Fraser: It’s to be expected, Ray. I mean, after all, as a man ages--
Ray: Well, what are you saying? You saying I’m thinning?
Fraser: No, no, no. I’m not saying you’re thinning, I’m saying--
Ray: You want to see thinning? I’m gonna show you thinning.
[spots a woman with a bicycle]
Ray: Hey, there, you need a hand?
Girl: That’s okay, sir. [exits]
Ray: It’s gone, Fraser!
Fraser: What’s gone, Ray?
Ray: That thing, that ‘je ne sais quoi.’
Fraser: It’s just a bald spot, Ray.
Ray: Oh, two minutes ago I’m thinning, now it’s a bald spot?!
Fraser: I’m sorry, Ray, but I thought you realized.
Ray: Where?

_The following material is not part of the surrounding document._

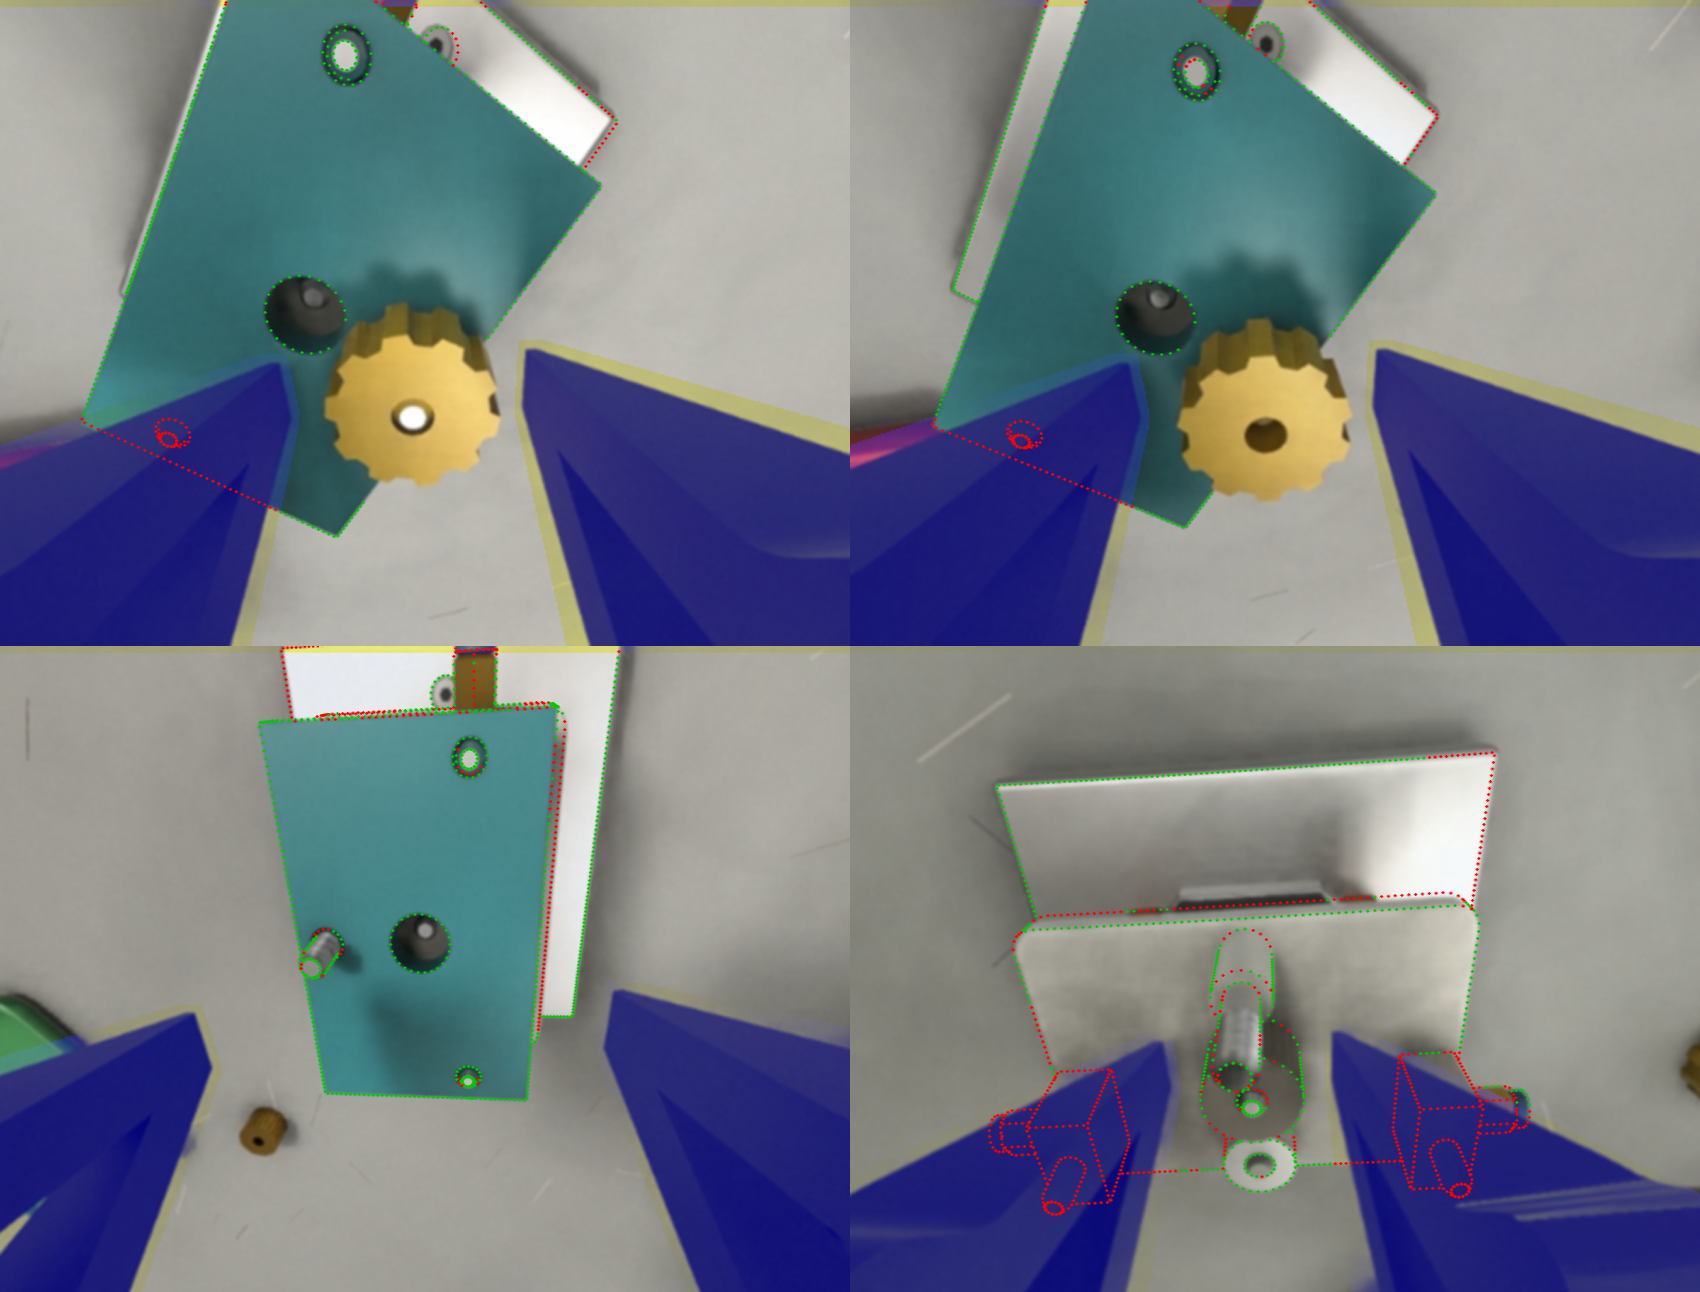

Where? At the back? Is it bad? How bad...Fraser, there’s a baby in my car.
Fraser: Yes, there is, Ray. There certainly is.

 

<Doo Mah>

 

[coffee shop]
Waitress1: Isn’t he cute.
  I mean, call me old-fashioned, but I think there’s nothing as attractive as a man with baby formula on his sleeve.
Ray: Oh please!

[Fraser is bottle-feeding the baby, & every woman in the shop is surrounding him]
Fraser: Oh could you, uh, would you mind...

[both waitresses go for a towel, #2 gets it, wipes off sleeve, then dabs at Fraser’s brow]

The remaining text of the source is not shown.